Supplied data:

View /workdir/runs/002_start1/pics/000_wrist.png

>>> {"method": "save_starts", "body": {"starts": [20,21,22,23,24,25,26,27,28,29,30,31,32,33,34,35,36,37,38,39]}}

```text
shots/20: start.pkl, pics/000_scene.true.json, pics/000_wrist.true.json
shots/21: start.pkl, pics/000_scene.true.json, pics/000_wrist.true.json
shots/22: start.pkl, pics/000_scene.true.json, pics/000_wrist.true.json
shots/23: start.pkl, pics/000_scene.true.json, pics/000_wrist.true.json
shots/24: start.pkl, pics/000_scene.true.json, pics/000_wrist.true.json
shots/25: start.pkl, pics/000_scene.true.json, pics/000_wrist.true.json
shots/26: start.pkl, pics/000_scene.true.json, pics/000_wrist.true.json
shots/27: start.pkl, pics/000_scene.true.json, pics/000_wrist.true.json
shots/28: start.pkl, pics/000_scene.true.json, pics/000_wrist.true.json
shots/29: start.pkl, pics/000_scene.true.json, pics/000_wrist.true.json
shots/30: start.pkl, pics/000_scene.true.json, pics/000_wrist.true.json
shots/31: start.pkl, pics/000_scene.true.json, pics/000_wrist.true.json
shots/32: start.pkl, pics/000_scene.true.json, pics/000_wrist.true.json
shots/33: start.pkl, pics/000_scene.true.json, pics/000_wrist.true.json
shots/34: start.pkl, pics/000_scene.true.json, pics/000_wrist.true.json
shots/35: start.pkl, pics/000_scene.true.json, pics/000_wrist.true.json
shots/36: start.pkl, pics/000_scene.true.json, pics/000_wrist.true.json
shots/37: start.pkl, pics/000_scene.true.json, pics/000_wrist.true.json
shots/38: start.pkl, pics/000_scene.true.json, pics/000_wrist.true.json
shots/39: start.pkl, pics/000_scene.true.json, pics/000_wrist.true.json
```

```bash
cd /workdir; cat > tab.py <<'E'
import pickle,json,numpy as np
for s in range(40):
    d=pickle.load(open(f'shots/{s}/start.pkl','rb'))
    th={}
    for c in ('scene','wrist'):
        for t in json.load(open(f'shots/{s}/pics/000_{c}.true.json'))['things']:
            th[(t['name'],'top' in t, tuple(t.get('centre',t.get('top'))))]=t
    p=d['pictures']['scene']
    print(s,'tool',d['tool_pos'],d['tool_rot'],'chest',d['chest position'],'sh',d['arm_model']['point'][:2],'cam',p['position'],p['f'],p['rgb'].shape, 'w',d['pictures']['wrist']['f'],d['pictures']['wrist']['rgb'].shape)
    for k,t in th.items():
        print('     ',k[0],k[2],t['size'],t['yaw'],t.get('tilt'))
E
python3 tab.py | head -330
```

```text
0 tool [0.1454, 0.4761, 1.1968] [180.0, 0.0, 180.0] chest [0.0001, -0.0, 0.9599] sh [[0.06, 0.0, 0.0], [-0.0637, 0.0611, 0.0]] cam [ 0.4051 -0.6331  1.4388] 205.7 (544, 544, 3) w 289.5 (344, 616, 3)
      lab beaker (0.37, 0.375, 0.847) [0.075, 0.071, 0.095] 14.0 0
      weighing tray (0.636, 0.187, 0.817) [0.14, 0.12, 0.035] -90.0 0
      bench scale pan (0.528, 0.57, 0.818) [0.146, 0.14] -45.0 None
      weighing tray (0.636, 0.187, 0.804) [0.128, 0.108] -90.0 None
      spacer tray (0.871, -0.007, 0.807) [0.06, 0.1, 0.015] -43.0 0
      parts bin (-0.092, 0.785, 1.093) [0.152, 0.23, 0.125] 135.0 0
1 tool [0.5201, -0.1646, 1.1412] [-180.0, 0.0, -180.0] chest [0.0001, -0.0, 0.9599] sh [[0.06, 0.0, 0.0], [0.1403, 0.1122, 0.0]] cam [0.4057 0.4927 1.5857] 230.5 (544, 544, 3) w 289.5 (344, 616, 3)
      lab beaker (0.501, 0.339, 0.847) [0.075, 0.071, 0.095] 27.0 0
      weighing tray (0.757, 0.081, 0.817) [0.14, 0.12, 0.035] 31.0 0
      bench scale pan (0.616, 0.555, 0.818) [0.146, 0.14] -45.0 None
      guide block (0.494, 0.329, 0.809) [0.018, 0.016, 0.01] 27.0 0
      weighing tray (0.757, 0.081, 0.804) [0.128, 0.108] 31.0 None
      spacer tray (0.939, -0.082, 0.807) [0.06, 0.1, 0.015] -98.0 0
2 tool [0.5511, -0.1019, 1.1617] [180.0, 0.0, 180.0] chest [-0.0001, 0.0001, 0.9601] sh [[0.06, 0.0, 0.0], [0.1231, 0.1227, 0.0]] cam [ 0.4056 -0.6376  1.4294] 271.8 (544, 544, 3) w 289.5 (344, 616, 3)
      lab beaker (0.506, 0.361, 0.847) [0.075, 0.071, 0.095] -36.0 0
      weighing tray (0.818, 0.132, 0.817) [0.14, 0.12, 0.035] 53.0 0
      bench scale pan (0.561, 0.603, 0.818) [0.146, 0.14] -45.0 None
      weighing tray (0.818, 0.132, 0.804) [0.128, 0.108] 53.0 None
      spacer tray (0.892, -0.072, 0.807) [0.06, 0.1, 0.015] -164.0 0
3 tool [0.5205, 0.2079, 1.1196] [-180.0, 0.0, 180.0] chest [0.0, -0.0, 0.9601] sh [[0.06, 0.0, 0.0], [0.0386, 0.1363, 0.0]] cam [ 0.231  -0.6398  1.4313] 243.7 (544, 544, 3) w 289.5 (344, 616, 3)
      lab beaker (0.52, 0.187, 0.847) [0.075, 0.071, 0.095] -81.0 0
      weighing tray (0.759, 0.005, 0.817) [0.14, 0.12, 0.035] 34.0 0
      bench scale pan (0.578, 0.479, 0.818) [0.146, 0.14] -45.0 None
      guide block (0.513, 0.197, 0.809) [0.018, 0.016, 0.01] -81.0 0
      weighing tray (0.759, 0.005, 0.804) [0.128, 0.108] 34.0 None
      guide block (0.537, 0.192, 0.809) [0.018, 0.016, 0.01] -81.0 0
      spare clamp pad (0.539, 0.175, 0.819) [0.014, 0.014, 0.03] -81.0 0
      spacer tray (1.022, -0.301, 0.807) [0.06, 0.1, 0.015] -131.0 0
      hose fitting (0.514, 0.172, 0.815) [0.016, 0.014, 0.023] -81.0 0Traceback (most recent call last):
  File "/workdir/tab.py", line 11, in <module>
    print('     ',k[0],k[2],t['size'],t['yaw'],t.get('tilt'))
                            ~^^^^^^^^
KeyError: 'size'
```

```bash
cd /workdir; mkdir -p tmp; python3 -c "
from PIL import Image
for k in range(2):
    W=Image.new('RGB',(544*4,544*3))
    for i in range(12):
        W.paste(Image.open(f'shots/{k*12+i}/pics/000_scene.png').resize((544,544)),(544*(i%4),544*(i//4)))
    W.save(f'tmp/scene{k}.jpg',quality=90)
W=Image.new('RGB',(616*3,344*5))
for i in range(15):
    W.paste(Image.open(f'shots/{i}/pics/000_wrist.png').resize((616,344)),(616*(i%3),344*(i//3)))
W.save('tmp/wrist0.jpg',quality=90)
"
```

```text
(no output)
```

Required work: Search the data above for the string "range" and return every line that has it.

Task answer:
for s in range(40):
for k in range(2):
    for i in range(12):
for i in range(15):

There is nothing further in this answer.